(338y) Novel Synthetic Approach to Degradable Bottlebrush Polymers with Tailored Side-Chains

Bottlebrush polymers have a variety of potentially useful properties including a high entanglement molecular weight, low Young’s modulus, and rapid kinetics for self-assembly. However, the translation of these materials to real-world applications remains limited due to challenging synthetic pathways that rely on expensive reagents and complex, multi-step polymerizations. Additionally, most bottlebrushes are non-degradable. Herein, we present an inexpensive, versatile, and simple approach to synthesize degradable bottlebrush polymers under mild reaction conditions. Our approach relies on a-lipoic acid (LA), an inexpensive, naturally occurring, and biocompatible small molecule.
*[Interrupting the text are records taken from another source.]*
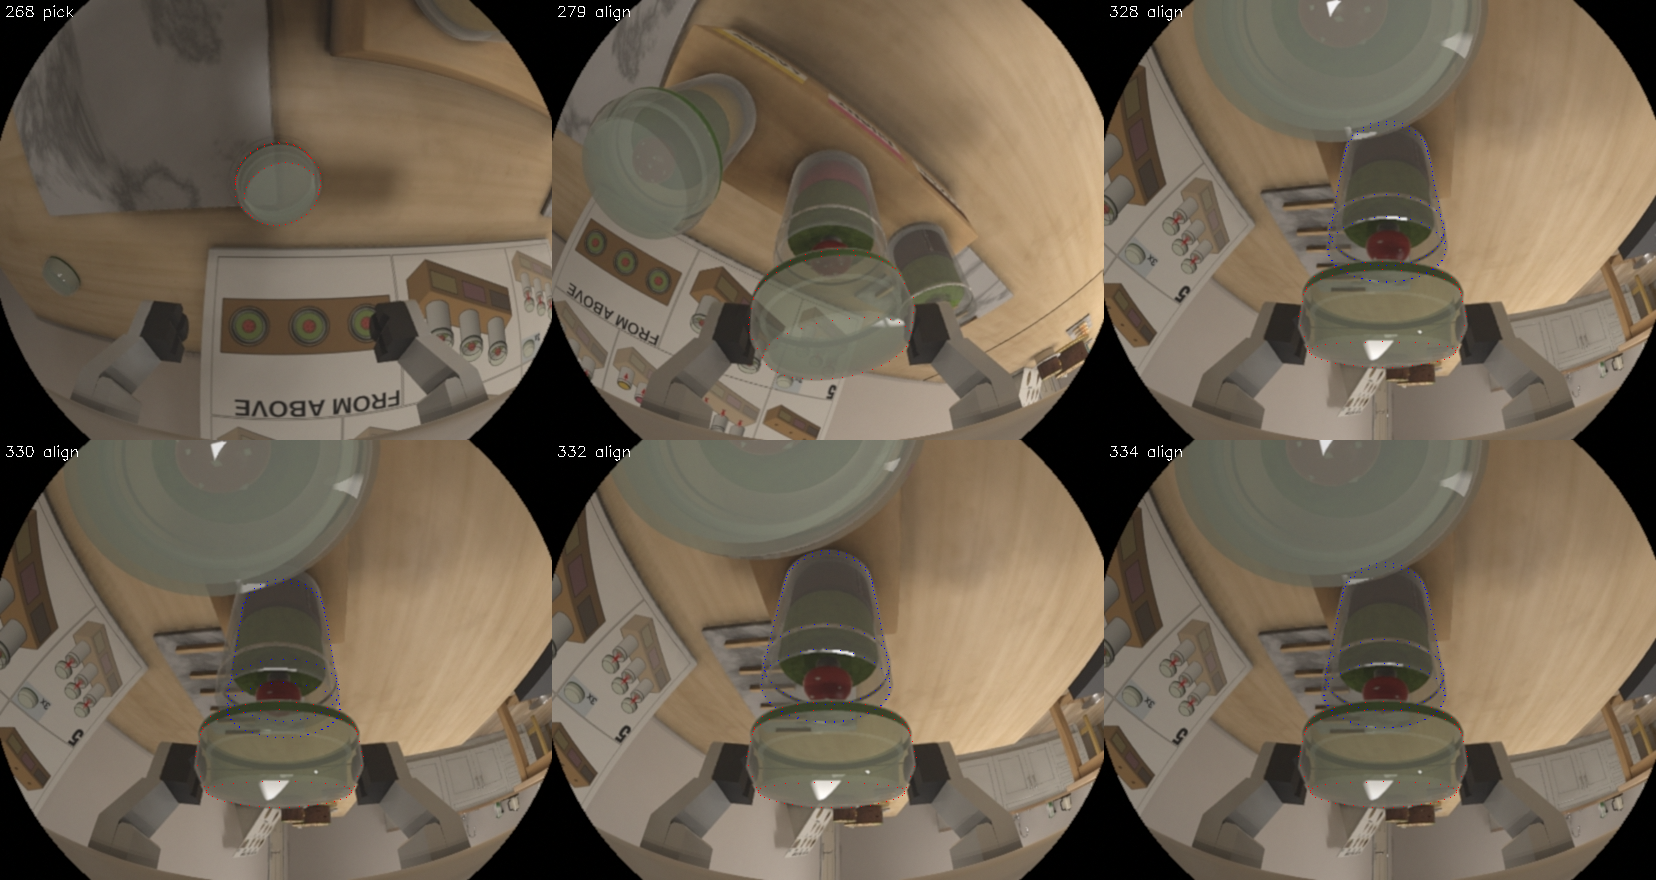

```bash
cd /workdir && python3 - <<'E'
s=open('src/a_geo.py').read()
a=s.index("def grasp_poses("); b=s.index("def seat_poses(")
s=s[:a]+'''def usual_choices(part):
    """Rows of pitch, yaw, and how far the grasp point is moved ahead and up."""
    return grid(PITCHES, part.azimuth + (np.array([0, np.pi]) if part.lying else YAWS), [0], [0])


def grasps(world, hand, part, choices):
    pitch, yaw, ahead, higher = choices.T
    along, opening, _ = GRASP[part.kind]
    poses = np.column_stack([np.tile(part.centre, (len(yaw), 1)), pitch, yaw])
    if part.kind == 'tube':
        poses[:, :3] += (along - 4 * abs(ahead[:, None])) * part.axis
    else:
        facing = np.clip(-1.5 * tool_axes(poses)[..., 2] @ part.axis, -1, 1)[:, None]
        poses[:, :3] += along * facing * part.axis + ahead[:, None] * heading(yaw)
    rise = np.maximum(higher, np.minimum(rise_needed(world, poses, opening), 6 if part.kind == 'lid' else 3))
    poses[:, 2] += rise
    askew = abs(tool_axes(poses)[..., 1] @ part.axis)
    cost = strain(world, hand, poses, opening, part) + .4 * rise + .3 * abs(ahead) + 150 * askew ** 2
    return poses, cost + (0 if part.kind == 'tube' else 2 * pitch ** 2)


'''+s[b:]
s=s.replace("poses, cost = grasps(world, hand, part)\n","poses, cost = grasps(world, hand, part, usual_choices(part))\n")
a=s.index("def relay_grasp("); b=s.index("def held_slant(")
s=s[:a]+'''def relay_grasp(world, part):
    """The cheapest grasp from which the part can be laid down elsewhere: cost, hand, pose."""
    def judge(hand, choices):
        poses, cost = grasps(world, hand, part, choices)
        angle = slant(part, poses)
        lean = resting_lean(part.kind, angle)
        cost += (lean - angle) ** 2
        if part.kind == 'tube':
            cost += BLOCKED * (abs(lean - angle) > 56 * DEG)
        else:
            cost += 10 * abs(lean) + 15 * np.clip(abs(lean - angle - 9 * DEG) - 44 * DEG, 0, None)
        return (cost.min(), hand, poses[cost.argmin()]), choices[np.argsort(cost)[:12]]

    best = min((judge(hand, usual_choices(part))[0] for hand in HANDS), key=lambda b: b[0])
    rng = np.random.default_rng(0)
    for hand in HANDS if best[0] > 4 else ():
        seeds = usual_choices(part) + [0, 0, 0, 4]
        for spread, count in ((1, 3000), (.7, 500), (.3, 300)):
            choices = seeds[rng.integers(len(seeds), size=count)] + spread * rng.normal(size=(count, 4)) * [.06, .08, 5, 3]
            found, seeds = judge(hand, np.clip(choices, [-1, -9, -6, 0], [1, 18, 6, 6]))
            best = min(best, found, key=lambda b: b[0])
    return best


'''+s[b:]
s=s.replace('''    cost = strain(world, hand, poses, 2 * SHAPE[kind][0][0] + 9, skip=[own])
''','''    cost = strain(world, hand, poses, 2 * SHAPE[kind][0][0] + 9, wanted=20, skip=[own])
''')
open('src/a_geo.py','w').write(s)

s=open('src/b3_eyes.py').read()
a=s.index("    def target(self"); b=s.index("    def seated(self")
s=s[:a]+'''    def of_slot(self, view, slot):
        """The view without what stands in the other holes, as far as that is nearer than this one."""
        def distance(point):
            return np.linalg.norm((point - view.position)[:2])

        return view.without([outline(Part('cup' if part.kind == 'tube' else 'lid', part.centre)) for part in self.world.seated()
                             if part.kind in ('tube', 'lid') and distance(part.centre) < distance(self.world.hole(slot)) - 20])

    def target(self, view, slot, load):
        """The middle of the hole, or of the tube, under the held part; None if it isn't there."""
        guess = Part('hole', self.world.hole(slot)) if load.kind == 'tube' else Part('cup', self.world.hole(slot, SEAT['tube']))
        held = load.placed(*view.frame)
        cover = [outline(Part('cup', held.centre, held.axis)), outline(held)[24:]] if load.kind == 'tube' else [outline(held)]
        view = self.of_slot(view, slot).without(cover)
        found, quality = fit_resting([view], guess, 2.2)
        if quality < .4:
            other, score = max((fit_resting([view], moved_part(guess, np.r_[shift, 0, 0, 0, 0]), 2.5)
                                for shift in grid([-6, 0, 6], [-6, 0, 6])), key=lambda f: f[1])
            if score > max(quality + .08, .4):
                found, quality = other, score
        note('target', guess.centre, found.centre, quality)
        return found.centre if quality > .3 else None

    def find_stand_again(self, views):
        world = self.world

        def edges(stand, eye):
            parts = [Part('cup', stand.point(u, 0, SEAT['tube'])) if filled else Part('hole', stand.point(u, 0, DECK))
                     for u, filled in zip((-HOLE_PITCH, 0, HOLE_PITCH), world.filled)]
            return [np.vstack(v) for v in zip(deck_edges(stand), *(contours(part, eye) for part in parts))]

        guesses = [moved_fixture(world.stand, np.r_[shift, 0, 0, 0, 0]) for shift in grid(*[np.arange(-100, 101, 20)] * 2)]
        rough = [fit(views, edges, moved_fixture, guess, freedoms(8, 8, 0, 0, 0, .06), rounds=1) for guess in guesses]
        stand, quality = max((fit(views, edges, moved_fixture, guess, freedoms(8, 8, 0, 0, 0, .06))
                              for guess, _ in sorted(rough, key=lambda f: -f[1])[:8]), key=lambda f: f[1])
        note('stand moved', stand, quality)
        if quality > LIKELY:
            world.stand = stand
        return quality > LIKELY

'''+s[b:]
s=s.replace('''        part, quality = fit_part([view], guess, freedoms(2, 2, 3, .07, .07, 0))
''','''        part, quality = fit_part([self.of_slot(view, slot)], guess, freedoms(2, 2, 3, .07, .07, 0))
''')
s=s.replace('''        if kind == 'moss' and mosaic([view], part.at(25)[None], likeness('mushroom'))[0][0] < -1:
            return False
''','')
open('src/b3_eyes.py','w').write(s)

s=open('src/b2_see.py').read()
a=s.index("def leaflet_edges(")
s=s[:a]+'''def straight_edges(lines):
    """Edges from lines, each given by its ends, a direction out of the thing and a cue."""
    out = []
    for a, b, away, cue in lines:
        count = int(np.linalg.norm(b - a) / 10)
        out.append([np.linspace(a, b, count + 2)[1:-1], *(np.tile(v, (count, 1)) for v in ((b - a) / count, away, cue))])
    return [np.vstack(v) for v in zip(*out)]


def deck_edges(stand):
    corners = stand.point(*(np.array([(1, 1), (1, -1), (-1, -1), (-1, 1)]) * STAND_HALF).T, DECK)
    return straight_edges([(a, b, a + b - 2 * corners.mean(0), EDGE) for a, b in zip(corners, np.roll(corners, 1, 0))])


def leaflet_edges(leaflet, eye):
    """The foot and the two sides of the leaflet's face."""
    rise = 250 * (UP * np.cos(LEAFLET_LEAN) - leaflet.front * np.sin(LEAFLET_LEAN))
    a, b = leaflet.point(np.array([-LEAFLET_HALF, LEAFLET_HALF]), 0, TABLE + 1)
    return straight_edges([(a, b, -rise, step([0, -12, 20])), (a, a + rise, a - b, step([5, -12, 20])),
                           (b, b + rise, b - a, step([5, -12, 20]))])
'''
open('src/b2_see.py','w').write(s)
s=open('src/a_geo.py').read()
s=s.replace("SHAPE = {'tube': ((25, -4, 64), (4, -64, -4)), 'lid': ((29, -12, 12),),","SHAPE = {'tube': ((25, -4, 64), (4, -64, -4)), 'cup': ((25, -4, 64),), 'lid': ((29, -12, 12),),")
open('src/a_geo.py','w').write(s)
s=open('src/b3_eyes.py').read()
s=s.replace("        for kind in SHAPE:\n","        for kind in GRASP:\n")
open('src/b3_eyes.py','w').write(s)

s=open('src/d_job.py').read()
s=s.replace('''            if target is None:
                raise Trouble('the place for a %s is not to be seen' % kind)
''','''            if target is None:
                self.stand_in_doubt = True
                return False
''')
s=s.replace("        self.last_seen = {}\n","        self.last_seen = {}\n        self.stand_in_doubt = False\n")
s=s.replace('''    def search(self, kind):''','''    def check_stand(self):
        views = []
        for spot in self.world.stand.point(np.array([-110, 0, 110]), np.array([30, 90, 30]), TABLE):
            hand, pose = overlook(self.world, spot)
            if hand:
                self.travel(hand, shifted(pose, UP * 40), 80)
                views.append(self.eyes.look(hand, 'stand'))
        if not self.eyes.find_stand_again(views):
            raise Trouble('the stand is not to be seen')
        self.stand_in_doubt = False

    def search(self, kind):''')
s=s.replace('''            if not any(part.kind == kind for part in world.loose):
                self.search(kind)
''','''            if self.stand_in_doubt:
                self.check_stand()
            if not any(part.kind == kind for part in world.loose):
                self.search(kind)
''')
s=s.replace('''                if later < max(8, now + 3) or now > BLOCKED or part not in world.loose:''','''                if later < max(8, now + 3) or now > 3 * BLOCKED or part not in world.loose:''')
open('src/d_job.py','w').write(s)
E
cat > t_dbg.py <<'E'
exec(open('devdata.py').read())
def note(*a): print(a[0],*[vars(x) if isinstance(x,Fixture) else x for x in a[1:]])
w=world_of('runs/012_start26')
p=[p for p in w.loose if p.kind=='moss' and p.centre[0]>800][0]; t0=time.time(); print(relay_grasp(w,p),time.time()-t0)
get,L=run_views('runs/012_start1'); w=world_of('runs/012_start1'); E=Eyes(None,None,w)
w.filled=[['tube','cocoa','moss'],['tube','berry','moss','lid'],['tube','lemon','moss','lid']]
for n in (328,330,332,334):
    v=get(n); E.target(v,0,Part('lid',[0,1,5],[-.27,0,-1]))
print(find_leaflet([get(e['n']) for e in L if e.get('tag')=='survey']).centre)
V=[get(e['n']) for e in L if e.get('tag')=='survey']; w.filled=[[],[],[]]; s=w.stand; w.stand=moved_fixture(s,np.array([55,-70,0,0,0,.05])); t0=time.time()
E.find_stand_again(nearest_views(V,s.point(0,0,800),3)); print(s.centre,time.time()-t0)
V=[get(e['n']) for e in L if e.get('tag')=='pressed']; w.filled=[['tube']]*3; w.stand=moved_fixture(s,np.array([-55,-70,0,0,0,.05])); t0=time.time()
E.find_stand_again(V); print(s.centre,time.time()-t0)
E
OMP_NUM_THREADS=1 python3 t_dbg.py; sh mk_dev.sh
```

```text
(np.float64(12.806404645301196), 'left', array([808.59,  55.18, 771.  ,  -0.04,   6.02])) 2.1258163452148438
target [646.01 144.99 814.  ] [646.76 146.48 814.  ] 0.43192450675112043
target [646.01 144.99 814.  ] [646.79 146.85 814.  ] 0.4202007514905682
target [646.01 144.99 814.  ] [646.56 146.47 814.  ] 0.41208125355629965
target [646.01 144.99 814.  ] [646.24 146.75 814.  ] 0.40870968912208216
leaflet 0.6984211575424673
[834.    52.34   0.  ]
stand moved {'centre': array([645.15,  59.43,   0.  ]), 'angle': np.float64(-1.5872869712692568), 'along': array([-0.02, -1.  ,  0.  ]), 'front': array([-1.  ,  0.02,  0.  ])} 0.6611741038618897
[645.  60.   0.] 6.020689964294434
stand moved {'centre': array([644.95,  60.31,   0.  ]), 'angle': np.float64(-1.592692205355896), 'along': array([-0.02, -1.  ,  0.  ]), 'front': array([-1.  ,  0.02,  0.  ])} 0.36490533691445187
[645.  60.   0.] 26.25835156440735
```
We first tethered an initiator for atom transfer radical polymerization (ATRP) to LA and used this to synthesize polymer side-chains with various chemistries at room temperature and low catalyst loading. In contrast to prior studies where LA self-polymerizes above its melting temperature (approximately 60 °C), the LA-functionalized ATRP-initiator was stable at these temperatures. Next, under ultraviolet light (365 nm) without any catalyst and at ambient temperature, the LA-functionalized polymer side-chains undergo a “grafting-through” ring-opening polymerization (ROP) to produce bottlebrush polymers. We found that the backbone degree-of-polymerization (N_b) was sensitive to the solvent polarity but could also be tuned by the side-chain length (N_sc) and the concentration of polymer in solution. Additionally, the resulting bottlebrush polymers could be depolymerized to macromonomers, which could be recycled to produce new bottlebrush polymers. This work enables the inexpensive and large-scale preparation of degradable bottlebrush polymers with a variety of side-chain chemistries and will allow us and others to greatly advance the development of bottlebrush polymers for applications, including self-healing elastomers, drug delivery, and plastic recycling.